Froome is being interviewed.  “This is the first real GC day, so to come out in first and second, this is a dream come true for us.... That’s such a good way to start the mountains for us.”  Such insight!  You know, it’s genius like this that enables a pair of riders, almost unheard of as recently as two years ago, to walk away from the best bike racers in the world in pretty much every stage race they do.

Looks like Tejay is going to lose about 12 minutes.  Of course, nothing matters now because the entire sport has been blown up again.  Or perhaps I was just being foolish when I thought it might be cleaning up.

Wow, as Chris Froome steps onto the podium, one of the podium girls sucker-punches him in the kidneys!  It’s a dream come true!  Okay, I confess that despair has driven me into fantasy.  Actually, you know what a real dream come true would be?  If the doping controls actually worked.  It’s a disgrace that Bernard Hinault has to pretend to be happy for Froome right now, and actually shake his hand, when this is all so obviously a sham.

Another group of really outstanding, and very likely clean, athletes crosses the line over 17 minutes down.

Chris Froome is on the podium for the third time today, this time for the KOM jersey.  His calves are smaller than mine.  You know what I’d like?  I’d like to take Froome on in a good old fashioned fistfight.  All his EPO, extra blood, and whatever the hell else he’s on wouldn’t do much for him there.

Quintana gets the white jersey of best young rider.  If I’m not mistaken, he takes it over from Peter Sagan, who is still out on the course.  By the way, the green and white bodysuits of these podium girls are ridiculous, but they’re by far the best-looking podium girls we’ve seen today.

Voeckler finally drools in, well over 20 minutes down.  The housewives will soon be reading “Fifty Shades of Off-The-Back,” just as soon as I’m done writing it.

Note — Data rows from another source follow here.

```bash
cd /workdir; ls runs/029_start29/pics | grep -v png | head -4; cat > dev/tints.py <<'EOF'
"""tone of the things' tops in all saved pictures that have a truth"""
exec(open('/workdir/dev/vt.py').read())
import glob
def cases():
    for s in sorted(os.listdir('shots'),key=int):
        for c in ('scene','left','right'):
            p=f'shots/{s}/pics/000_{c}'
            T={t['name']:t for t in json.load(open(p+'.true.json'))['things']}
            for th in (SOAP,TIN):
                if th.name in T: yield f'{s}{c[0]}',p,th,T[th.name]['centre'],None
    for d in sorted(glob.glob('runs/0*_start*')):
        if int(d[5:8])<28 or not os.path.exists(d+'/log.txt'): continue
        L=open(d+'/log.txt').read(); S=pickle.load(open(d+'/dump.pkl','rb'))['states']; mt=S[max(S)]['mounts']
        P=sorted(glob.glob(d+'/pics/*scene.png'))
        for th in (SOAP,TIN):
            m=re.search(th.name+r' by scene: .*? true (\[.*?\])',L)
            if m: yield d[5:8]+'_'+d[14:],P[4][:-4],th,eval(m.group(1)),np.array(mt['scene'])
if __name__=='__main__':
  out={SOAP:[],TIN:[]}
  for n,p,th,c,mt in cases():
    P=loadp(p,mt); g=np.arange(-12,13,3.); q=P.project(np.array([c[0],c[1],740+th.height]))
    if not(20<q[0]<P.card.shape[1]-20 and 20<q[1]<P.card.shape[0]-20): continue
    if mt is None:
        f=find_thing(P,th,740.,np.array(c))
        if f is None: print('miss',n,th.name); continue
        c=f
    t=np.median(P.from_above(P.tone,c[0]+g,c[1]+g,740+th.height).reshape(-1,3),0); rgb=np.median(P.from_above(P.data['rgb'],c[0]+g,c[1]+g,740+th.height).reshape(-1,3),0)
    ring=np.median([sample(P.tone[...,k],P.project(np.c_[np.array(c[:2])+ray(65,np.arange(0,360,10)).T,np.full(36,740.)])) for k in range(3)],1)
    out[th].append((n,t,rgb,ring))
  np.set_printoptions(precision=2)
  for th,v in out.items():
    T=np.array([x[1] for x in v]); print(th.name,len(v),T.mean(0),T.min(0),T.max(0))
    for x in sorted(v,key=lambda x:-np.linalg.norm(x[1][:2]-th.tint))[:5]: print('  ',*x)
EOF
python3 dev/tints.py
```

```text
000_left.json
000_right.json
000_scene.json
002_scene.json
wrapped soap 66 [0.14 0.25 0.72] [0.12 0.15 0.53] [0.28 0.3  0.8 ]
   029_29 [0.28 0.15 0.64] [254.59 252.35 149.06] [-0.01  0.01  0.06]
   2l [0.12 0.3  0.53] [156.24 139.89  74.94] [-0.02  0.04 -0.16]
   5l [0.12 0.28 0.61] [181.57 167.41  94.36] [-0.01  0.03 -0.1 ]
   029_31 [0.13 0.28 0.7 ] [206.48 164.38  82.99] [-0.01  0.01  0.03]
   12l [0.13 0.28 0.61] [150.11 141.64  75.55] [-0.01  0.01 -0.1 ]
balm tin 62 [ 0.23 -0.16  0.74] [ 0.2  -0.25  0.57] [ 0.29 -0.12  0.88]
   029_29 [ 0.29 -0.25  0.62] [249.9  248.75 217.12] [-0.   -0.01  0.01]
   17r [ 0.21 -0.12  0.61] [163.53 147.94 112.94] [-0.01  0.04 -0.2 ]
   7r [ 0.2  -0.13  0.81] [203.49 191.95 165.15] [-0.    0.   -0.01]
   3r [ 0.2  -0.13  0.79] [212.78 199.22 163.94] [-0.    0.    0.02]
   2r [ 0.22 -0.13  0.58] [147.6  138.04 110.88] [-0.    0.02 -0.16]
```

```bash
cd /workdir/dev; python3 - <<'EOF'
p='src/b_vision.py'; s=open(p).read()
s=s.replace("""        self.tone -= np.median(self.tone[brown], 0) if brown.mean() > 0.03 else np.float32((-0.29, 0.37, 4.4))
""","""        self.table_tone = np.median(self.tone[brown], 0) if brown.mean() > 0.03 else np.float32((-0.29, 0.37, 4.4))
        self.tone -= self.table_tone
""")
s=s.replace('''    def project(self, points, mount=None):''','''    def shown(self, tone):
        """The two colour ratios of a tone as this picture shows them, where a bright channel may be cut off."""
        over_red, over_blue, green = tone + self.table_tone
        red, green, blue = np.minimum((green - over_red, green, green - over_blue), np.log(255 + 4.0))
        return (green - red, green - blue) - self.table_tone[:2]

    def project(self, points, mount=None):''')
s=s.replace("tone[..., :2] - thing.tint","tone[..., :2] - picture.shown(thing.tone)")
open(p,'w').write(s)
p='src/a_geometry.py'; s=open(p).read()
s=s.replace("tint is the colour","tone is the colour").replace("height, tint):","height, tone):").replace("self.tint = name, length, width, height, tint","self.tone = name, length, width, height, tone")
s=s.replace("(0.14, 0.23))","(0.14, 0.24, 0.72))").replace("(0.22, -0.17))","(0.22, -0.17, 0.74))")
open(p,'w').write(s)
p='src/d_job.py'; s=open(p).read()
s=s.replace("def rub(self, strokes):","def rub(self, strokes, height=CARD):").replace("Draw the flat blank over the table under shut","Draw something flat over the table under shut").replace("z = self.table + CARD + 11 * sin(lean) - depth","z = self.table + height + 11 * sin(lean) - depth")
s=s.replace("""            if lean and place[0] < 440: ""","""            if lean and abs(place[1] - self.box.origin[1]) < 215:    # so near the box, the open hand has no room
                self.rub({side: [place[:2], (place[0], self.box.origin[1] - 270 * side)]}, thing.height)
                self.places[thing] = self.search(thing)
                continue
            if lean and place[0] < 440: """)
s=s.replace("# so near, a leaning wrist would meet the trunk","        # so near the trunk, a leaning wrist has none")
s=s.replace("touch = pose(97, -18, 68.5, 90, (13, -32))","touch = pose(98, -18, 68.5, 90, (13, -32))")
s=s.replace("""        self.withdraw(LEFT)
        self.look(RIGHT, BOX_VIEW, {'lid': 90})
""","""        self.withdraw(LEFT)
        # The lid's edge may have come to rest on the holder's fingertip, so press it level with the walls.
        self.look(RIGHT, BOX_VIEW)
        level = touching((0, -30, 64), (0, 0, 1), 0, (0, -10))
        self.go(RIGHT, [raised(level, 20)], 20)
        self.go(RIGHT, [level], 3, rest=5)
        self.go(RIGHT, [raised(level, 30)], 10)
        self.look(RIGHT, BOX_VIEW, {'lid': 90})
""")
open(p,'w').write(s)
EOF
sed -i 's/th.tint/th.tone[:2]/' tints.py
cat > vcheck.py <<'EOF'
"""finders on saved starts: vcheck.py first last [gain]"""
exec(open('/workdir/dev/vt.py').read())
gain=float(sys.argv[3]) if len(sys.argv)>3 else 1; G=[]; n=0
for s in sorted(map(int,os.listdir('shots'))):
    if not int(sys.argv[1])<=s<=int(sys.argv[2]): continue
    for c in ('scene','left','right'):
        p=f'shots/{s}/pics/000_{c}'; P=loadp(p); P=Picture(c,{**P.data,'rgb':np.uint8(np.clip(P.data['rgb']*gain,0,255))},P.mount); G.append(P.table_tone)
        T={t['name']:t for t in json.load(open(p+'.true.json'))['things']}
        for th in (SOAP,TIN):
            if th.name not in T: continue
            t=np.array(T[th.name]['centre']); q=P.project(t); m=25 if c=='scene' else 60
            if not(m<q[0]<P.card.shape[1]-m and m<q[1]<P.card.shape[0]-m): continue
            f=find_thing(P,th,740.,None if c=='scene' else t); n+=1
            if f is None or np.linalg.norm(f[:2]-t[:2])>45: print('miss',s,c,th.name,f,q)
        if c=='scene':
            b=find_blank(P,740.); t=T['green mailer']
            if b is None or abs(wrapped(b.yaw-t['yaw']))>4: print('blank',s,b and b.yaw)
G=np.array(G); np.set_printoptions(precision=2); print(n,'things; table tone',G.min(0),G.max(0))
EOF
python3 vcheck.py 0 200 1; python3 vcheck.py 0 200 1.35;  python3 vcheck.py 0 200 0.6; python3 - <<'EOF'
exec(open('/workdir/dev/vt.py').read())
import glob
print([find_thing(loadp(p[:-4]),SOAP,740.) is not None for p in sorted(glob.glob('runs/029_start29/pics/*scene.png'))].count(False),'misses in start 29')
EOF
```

They’re interviewing some white-haired Frenchman.  I think I can translate:  “It really didn’t matter what anybody tried to do in this race ... tactics were out the window ... the only thing to note about this race is that Sky is absolutely coked to the gills, a bunch of goddamned pin-cushions.  It’s just too bad that Froome looks like such a douchebag, because there’s no syringe for that.”  (Full disclosure:  it’s been over two decades since I studied French and I’m not sure I’ve translated this perfectly.)

Both my remaining video feeds have turned into odd displays of grey and black vertical bars, which is a big improvement over yet another replay of Froome’s victory salute.  It’s so absurd for somebody to look really excited about “winning” when he and his teammate go one-two yet again, just like all season and throughout last year’s Tour.  I’m pretty sure this will be my last Tour de France blow-by-blow ... I’m going to go find something else to watch, something more honorable, like cockfighting or pro wrestling.  Thanks for tuning in, and I’m sorry I haven’t had something better to report.